Are emotions just data?

January 25, 2020

What is the point of having feelings?

Obviously there has to be some reason behind emotions like joy and anger otherwise we would have evolved away from them over the last fifty millennia. We would be blank slates interacting numbly with the world around us. Unfazed, uninterested and unemotional.

Instead we are full up with love, anger, happiness, resentment, boredom, jealousy and a whole host of other emotions spanning the spectrum of incredibly positive to incredibly destructive.

So if we’re meant to have these feelings, what should we be using them for?

In general we use emotions to tell us what we want to avoid (fear, loathing, disgust) and what we want more of (love, enjoyment, pleasure). But how can we understand and use these feelings to better understand ourselves?

Well, as Sue Langley points out, emotions are just data. They are a feedback loop about how we are experiencing the world around us. And by consciously considering what those feelings are telling us we can better navigate that world.

Let’s use the example of Ned. Ned is feeling sad. Now he could just try to make this feeling go away by eating some pizza, having a drink, or watching a movie but that wouldn’t really take away the sadness. Rather it would temporarily push away the feelings, distracting him from what’s really going on.

Most likely that sad feeling is just waiting there, tucked behind the beer and pizza (and guilt). The reason is that “sad” isn’t just an object you pick up and move to a different place. It’s a piece of data telling you something isn’t right. That you aren’t liking something about your environment, your relationships or your actions.

That thing might be obvious (Ned might have just broken up with his girlfriend), or it might be more obscure (he has never felt like he was accepted by other people) but until he sits down and takes a good hard look at that data it will keep on popping up.
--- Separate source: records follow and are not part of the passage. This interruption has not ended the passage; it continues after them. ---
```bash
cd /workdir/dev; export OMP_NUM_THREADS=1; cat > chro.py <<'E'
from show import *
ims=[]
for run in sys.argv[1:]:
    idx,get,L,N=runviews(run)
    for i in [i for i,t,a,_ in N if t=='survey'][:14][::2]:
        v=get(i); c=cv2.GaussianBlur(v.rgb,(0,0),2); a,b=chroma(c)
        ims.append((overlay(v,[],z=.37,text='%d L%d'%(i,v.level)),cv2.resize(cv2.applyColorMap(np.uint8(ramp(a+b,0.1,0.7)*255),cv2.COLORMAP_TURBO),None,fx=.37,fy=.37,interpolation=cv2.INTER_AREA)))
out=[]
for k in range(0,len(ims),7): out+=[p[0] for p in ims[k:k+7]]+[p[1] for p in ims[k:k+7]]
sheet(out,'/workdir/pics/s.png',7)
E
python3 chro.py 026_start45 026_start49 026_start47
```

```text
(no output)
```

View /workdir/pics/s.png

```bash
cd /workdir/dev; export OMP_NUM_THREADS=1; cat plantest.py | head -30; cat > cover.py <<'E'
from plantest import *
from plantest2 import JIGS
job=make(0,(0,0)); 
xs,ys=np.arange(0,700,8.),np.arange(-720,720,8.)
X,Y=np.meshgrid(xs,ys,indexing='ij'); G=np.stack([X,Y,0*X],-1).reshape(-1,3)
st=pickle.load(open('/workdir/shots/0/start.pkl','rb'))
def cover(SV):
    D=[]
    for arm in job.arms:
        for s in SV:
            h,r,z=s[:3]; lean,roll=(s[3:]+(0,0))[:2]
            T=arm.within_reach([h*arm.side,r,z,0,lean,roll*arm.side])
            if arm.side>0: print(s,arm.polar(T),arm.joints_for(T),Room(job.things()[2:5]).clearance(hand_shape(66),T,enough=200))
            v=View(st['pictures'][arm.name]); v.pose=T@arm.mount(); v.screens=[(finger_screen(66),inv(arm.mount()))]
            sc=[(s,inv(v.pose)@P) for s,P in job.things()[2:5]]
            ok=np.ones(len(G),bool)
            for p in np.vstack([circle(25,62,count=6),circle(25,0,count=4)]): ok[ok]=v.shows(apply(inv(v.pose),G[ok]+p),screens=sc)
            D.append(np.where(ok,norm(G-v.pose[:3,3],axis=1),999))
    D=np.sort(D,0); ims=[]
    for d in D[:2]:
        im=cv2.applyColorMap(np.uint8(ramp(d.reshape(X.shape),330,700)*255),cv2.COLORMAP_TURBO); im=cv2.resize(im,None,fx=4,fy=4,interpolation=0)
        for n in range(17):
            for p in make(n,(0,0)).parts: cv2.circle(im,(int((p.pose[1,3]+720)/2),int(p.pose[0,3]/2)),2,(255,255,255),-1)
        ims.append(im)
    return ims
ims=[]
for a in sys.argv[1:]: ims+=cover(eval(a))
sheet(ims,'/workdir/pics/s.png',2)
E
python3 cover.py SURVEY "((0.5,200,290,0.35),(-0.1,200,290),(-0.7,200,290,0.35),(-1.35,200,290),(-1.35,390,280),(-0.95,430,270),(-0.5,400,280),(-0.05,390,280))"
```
So how can this help you? Well rather than just blindly accepting emotions or trying to avoid or seek them, consider instead what those feelings are telling you. Why do you love that person so much? Why does swimming make you feel so peaceful? What about your work is frustrating? Why is that colleague making you so angry? By taking that data and understanding it you can actually start to figure out what makes you feel positive, and what you want less of.